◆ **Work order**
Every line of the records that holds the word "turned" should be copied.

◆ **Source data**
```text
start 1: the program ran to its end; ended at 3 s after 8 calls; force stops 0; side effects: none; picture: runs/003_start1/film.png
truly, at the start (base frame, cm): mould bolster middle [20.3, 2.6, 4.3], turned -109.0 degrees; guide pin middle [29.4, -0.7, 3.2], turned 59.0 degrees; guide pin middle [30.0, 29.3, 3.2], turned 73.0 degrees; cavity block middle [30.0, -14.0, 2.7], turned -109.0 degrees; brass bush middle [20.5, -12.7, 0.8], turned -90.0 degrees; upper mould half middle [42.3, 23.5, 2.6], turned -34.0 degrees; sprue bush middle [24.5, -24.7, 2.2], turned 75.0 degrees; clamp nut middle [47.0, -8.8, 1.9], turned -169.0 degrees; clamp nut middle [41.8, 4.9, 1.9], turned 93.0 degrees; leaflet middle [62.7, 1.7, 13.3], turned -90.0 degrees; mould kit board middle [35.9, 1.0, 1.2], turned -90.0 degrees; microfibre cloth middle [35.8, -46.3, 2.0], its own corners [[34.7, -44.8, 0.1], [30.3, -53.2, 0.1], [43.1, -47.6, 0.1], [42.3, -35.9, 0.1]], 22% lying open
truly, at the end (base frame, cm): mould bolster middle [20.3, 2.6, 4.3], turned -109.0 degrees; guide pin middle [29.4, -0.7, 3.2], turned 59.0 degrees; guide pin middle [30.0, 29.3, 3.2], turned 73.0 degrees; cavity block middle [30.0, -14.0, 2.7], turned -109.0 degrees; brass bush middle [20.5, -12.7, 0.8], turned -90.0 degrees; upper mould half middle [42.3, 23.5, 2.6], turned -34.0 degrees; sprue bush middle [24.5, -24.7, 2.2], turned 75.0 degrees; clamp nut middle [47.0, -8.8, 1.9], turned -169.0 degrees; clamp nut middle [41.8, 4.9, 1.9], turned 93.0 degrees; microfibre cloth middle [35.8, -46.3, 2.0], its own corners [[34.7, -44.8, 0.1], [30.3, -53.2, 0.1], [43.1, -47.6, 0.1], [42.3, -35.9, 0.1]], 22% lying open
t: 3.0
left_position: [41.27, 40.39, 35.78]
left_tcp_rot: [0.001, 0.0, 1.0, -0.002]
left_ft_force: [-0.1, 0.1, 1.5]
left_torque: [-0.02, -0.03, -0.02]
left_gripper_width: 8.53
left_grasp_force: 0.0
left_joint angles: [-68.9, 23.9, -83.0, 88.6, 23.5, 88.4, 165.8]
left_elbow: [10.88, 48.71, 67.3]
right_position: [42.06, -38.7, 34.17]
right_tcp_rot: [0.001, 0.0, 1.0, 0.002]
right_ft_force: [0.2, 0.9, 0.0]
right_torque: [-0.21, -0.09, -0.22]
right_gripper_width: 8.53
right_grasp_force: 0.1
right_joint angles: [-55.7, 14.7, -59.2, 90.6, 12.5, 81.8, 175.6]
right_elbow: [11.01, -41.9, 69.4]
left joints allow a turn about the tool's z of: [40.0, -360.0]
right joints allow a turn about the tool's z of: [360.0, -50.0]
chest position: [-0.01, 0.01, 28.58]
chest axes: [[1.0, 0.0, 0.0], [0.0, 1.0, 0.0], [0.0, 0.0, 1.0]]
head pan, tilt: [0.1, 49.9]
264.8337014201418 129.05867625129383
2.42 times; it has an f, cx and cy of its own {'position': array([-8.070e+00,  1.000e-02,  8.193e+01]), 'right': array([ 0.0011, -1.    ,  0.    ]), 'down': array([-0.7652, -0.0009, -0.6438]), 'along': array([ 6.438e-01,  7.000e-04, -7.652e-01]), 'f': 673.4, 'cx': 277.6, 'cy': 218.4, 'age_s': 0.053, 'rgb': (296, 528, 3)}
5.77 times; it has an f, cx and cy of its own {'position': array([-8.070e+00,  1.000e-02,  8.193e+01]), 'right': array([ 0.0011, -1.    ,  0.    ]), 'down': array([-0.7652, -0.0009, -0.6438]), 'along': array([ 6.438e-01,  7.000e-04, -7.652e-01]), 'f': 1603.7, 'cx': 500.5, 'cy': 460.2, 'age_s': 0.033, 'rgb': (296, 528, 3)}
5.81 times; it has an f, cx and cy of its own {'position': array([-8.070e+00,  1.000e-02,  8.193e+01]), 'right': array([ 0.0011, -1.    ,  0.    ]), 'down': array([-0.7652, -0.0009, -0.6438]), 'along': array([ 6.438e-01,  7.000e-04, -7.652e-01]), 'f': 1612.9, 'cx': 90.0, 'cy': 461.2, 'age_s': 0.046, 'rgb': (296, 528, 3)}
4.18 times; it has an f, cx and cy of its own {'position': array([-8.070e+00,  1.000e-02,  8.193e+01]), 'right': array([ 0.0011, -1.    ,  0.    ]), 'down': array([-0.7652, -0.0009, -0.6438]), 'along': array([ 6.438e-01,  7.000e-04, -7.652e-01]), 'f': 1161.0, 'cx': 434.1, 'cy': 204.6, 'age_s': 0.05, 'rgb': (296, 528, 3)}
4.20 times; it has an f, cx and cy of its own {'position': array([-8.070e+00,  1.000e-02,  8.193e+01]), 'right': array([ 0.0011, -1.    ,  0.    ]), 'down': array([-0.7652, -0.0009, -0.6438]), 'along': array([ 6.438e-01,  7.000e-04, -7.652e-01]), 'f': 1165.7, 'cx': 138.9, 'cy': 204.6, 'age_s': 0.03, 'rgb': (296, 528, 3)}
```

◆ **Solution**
truly, at the start (base frame, cm): mould bolster middle [20.3, 2.6, 4.3], turned -109.0 degrees; guide pin middle [29.4, -0.7, 3.2], turned 59.0 degrees; guide pin middle [30.0, 29.3, 3.2], turned 73.0 degrees; cavity block middle [30.0, -14.0, 2.7], turned -109.0 degrees; brass bush middle [20.5, -12.7, 0.8], turned -90.0 degrees; upper mould half middle [42.3, 23.5, 2.6], turned -34.0 degrees; sprue bush middle [24.5, -24.7, 2.2], turned 75.0 degrees; clamp nut middle [47.0, -8.8, 1.9], turned -169.0 degrees; clamp nut middle [41.8, 4.9, 1.9], turned 93.0 degrees; leaflet middle [62.7, 1.7, 13.3], turned -90.0 degrees; mould kit board middle [35.9, 1.0, 1.2], turned -90.0 degrees; microfibre cloth middle [35.8, -46.3, 2.0], its own corners [[34.7, -44.8, 0.1], [30.3, -53.2, 0.1], [43.1, -47.6, 0.1], [42.3, -35.9, 0.1]], 22% lying open
truly, at the end (base frame, cm): mould bolster middle [20.3, 2.6, 4.3], turned -109.0 degrees; guide pin middle [29.4, -0.7, 3.2], turned 59.0 degrees; guide pin middle [30.0, 29.3, 3.2], turned 73.0 degrees; cavity block middle [30.0, -14.0, 2.7], turned -109.0 degrees; brass bush middle [20.5, -12.7, 0.8], turned -90.0 degrees; upper mould half middle [42.3, 23.5, 2.6], turned -34.0 degrees; sprue bush middle [24.5, -24.7, 2.2], turned 75.0 degrees; clamp nut middle [47.0, -8.8, 1.9], turned -169.0 degrees; clamp nut middle [41.8, 4.9, 1.9], turned 93.0 degrees; microfibre cloth middle [35.8, -46.3, 2.0], its own corners [[34.7, -44.8, 0.1], [30.3, -53.2, 0.1], [43.1, -47.6, 0.1], [42.3, -35.9, 0.1]], 22% lying open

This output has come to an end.